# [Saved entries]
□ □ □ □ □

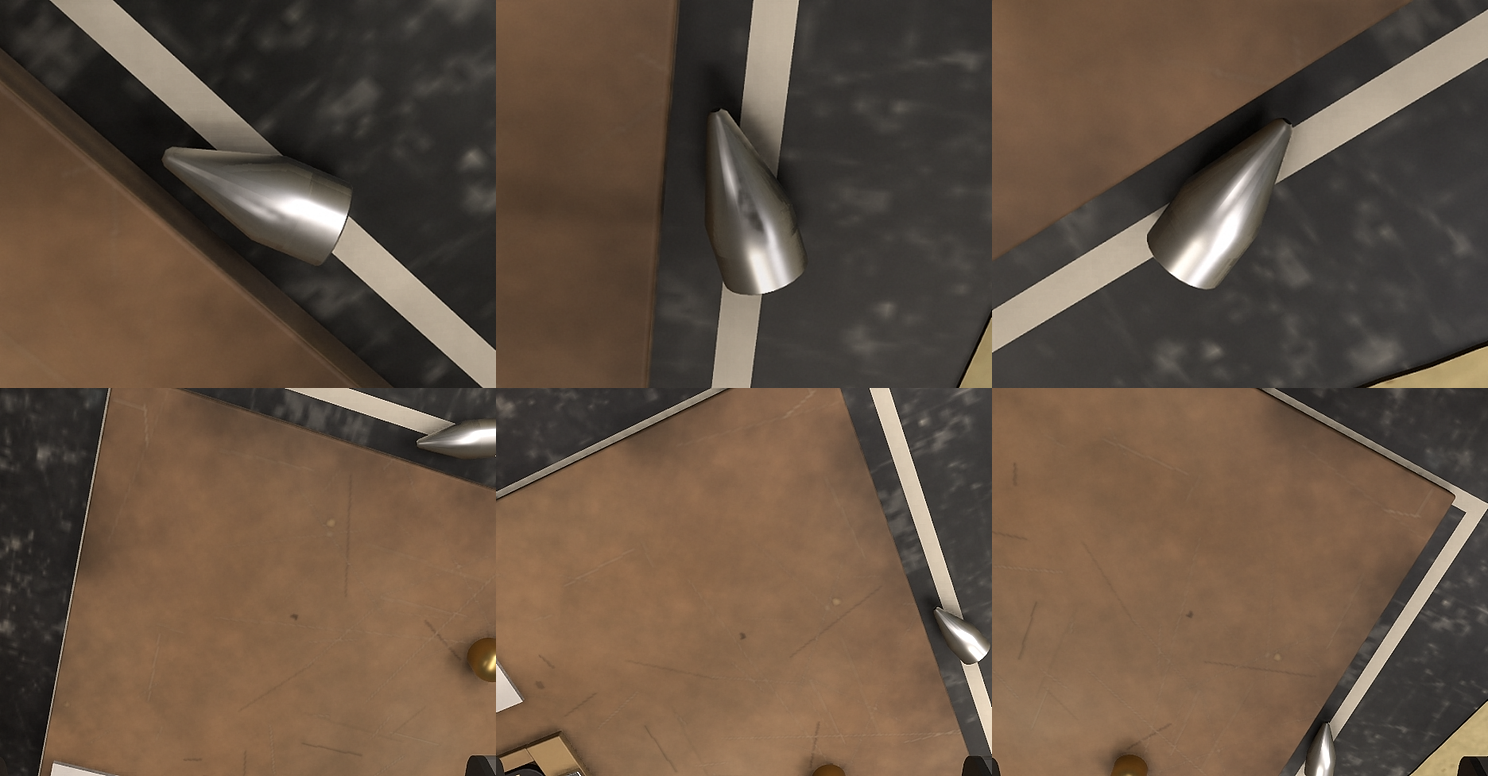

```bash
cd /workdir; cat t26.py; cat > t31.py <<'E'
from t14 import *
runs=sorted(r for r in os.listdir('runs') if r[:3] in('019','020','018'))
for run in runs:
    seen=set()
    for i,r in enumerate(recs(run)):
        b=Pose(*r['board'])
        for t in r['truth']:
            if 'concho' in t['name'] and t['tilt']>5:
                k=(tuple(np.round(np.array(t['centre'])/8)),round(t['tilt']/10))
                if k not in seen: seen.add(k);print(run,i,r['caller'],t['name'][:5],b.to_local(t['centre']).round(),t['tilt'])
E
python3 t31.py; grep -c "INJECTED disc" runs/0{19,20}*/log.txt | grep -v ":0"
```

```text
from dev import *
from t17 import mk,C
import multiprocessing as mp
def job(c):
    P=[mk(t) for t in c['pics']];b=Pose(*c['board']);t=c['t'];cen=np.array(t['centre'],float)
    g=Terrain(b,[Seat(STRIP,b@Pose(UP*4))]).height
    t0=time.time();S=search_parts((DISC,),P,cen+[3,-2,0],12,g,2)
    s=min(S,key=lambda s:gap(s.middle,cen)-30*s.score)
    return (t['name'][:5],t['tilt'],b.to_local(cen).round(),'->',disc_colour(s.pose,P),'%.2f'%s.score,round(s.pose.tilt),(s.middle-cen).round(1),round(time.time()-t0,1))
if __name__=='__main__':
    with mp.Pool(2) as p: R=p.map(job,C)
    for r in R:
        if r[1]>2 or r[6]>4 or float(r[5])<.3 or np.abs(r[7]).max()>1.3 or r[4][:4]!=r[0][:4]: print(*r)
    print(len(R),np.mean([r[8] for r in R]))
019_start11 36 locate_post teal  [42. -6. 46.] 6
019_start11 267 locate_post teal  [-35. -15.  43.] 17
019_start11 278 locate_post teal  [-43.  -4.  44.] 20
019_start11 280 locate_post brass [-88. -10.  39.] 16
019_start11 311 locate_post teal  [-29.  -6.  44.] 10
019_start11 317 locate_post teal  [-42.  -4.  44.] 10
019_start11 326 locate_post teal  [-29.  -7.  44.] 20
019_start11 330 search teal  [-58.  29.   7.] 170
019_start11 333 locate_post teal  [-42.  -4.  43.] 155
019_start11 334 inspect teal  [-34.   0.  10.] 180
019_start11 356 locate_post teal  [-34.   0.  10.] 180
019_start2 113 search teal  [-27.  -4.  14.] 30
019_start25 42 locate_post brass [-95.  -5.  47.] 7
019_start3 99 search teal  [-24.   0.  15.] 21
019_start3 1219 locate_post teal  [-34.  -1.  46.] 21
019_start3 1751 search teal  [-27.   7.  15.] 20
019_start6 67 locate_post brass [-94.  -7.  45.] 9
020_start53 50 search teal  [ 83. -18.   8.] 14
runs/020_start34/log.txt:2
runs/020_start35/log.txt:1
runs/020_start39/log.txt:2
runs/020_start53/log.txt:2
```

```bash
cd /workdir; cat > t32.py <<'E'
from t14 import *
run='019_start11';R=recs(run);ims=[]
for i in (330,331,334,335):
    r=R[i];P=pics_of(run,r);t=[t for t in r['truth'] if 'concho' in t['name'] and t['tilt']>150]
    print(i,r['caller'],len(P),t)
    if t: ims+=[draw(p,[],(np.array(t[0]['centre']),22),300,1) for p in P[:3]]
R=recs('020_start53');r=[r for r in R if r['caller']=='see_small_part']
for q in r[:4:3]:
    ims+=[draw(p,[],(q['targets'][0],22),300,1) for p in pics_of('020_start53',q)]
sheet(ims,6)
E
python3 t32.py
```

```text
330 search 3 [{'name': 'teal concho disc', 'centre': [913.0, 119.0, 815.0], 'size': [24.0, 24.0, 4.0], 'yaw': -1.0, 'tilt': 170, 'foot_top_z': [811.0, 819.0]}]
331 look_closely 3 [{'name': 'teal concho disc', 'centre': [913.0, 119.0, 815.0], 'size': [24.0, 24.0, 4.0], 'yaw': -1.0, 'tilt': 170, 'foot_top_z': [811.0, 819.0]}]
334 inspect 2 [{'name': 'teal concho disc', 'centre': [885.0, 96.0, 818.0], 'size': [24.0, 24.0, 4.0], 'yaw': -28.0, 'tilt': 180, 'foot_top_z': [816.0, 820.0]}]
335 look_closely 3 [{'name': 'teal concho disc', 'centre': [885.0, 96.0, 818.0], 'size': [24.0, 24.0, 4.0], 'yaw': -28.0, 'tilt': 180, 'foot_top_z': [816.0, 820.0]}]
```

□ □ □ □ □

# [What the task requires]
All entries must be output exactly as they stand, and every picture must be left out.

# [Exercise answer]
```bash
cd /workdir; cat t26.py; cat > t31.py <<'E'
from t14 import *
runs=sorted(r for r in os.listdir('runs') if r[:3] in('019','020','018'))
for run in runs:
    seen=set()
    for i,r in enumerate(recs(run)):
        b=Pose(*r['board'])
        for t in r['truth']:
            if 'concho' in t['name'] and t['tilt']>5:
                k=(tuple(np.round(np.array(t['centre'])/8)),round(t['tilt']/10))
                if k not in seen: seen.add(k);print(run,i,r['caller'],t['name'][:5],b.to_local(t['centre']).round(),t['tilt'])
E
python3 t31.py; grep -c "INJECTED disc" runs/0{19,20}*/log.txt | grep -v ":0"
```

```text
from dev import *
from t17 import mk,C
import multiprocessing as mp
def job(c):
    P=[mk(t) for t in c['pics']];b=Pose(*c['board']);t=c['t'];cen=np.array(t['centre'],float)
    g=Terrain(b,[Seat(STRIP,b@Pose(UP*4))]).height
    t0=time.time();S=search_parts((DISC,),P,cen+[3,-2,0],12,g,2)
    s=min(S,key=lambda s:gap(s.middle,cen)-30*s.score)
    return (t['name'][:5],t['tilt'],b.to_local(cen).round(),'->',disc_colour(s.pose,P),'%.2f'%s.score,round(s.pose.tilt),(s.middle-cen).round(1),round(time.time()-t0,1))
if __name__=='__main__':
    with mp.Pool(2) as p: R=p.map(job,C)
    for r in R:
        if r[1]>2 or r[6]>4 or float(r[5])<.3 or np.abs(r[7]).max()>1.3 or r[4][:4]!=r[0][:4]: print(*r)
    print(len(R),np.mean([r[8] for r in R]))
019_start11 36 locate_post teal  [42. -6. 46.] 6
019_start11 267 locate_post teal  [-35. -15.  43.] 17
019_start11 278 locate_post teal  [-43.  -4.  44.] 20
019_start11 280 locate_post brass [-88. -10.  39.] 16
019_start11 311 locate_post teal  [-29.  -6.  44.] 10
019_start11 317 locate_post teal  [-42.  -4.  44.] 10
019_start11 326 locate_post teal  [-29.  -7.  44.] 20
019_start11 330 search teal  [-58.  29.   7.] 170
019_start11 333 locate_post teal  [-42.  -4.  43.] 155
019_start11 334 inspect teal  [-34.   0.  10.] 180
019_start11 356 locate_post teal  [-34.   0.  10.] 180
019_start2 113 search teal  [-27.  -4.  14.] 30
019_start25 42 locate_post brass [-95.  -5.  47.] 7
019_start3 99 search teal  [-24.   0.  15.] 21
019_start3 1219 locate_post teal  [-34.  -1.  46.] 21
019_start3 1751 search teal  [-27.   7.  15.] 20
019_start6 67 locate_post brass [-94.  -7.  45.] 9
020_start53 50 search teal  [ 83. -18.   8.] 14
runs/020_start34/log.txt:2
runs/020_start35/log.txt:1
runs/020_start39/log.txt:2
runs/020_start53/log.txt:2
```

```bash
cd /workdir; cat > t32.py <<'E'
from t14 import *
run='019_start11';R=recs(run);ims=[]
for i in (330,331,334,335):
    r=R[i];P=pics_of(run,r);t=[t for t in r['truth'] if 'concho' in t['name'] and t['tilt']>150]
    print(i,r['caller'],len(P),t)
    if t: ims+=[draw(p,[],(np.array(t[0]['centre']),22),300,1) for p in P[:3]]
R=recs('020_start53');r=[r for r in R if r['caller']=='see_small_part']
for q in r[:4:3]:
    ims+=[draw(p,[],(q['targets'][0],22),300,1) for p in pics_of('020_start53',q)]
sheet(ims,6)
E
python3 t32.py
```

```text
330 search 3 [{'name': 'teal concho disc', 'centre': [913.0, 119.0, 815.0], 'size': [24.0, 24.0, 4.0], 'yaw': -1.0, 'tilt': 170, 'foot_top_z': [811.0, 819.0]}]
331 look_closely 3 [{'name': 'teal concho disc', 'centre': [913.0, 119.0, 815.0], 'size': [24.0, 24.0, 4.0], 'yaw': -1.0, 'tilt': 170, 'foot_top_z': [811.0, 819.0]}]
334 inspect 2 [{'name': 'teal concho disc', 'centre': [885.0, 96.0, 818.0], 'size': [24.0, 24.0, 4.0], 'yaw': -28.0, 'tilt': 180, 'foot_top_z': [816.0, 820.0]}]
335 look_closely 3 [{'name': 'teal concho disc', 'centre': [885.0, 96.0, 818.0], 'size': [24.0, 24.0, 4.0], 'yaw': -28.0, 'tilt': 180, 'foot_top_z': [816.0, 820.0]}]
```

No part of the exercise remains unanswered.